A catalyst for purifying exhaust gas from an internal combustion engine, which is supported in a state of being. 2. A catalyst for purifying nitrogen oxides in a lean burn exhaust gas, wherein the active component is supported on a porous carrier selected from alumina and silica, wherein a rare earth metal and an alkali are used as the active components. It has an earth metal, titanium, and a precious metal, and carries an alkaline earth metal.
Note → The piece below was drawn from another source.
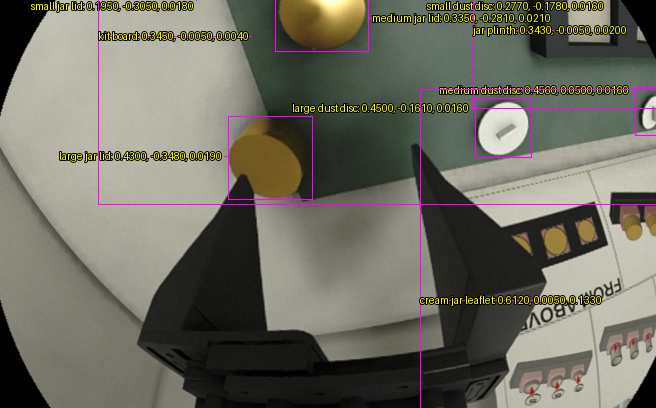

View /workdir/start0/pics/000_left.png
A catalyst for purifying exhaust gas from an internal combustion engine, characterized in that titanium is supported in an amorphous state . 3. The method according to claim 2, wherein the amount of alkaline earth metal supported is 3 to 40% by weight of the porous carrier, and the amount of titanium supported is 0.1 to 30% by weight of the porous carrier. A catalyst for purifying exhaust gas from an internal combustion engine, wherein the amount of metal supported is in the range of 5 to 40% by weight with respect to the porous carrier. 4. The noble metal according to claim 2, wherein the noble metal is platinum and rhodium, and the loading amount thereof is within the range of 0.2 to 4% by weight of platinum and 0.05 to 1% by weight of rhodium with respect to the porous carrier. A catalyst for purifying exhaust gas from an internal combustion engine, characterized in that 5. A method for purifying exhaust gas from an internal combustion engine, comprising purifying lean burn exhaust gas using the catalyst according to claim 1. 6. A method for purifying exhaust gas of an internal combustion engine by bringing it into contact with a purification catalyst, wherein the catalyst according to any one of claims 1 to 4 is arranged in an exhaust gas passage of the internal combustion engine, and lean burn exhaust gas is provided in the catalyst. And then
A method for purifying exhaust gas from an internal combustion engine, which comprises exposing the catalyst to a reducing atmosphere. 7. A method for purifying an exhaust gas of an internal combustion engine by bringing it into contact with a purification catalyst, wherein the catalyst according to any one of claims 1 to 4 is arranged in an exhaust gas passage of the internal combustion engine, and lean burn exhaust gas is provided in the catalyst. And a method for purifying exhaust gas of an internal combustion engine, characterized in that exhaust gas having a stoichiometric air-fuel ratio is alternately flowed.